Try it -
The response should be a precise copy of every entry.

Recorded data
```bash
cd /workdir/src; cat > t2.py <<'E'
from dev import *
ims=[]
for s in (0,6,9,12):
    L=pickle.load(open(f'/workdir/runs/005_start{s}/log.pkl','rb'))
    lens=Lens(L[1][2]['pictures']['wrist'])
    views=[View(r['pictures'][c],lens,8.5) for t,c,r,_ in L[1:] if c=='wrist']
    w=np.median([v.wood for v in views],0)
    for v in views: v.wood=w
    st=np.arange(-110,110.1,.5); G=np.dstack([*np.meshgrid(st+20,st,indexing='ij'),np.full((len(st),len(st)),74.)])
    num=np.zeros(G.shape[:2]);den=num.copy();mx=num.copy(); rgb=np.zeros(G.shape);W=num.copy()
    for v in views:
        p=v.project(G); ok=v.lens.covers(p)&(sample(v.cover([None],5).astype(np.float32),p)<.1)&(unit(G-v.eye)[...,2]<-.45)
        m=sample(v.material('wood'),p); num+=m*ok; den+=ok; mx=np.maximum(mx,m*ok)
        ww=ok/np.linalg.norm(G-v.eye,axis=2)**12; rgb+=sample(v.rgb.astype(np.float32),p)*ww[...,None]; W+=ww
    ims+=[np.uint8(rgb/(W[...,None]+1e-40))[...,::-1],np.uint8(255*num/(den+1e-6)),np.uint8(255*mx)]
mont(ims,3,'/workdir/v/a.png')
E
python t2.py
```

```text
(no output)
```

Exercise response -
```bash
cd /workdir/src; cat > t2.py <<'E'
from dev import *
ims=[]
for s in (0,6,9,12):
    L=pickle.load(open(f'/workdir/runs/005_start{s}/log.pkl','rb'))
    lens=Lens(L[1][2]['pictures']['wrist'])
    views=[View(r['pictures'][c],lens,8.5) for t,c,r,_ in L[1:] if c=='wrist']
    w=np.median([v.wood for v in views],0)
    for v in views: v.wood=w
    st=np.arange(-110,110.1,.5); G=np.dstack([*np.meshgrid(st+20,st,indexing='ij'),np.full((len(st),len(st)),74.)])
    num=np.zeros(G.shape[:2]);den=num.copy();mx=num.copy(); rgb=np.zeros(G.shape);W=num.copy()
    for v in views:
        p=v.project(G); ok=v.lens.covers(p)&(sample(v.cover([None],5).astype(np.float32),p)<.1)&(unit(G-v.eye)[...,2]<-.45)
        m=sample(v.material('wood'),p); num+=m*ok; den+=ok; mx=np.maximum(mx,m*ok)
        ww=ok/np.linalg.norm(G-v.eye,axis=2)**12; rgb+=sample(v.rgb.astype(np.float32),p)*ww[...,None]; W+=ww
    ims+=[np.uint8(rgb/(W[...,None]+1e-40))[...,::-1],np.uint8(255*num/(den+1e-6)),np.uint8(255*mx)]
mont(ims,3,'/workdir/v/a.png')
E
python t2.py
```

```text
(no output)
```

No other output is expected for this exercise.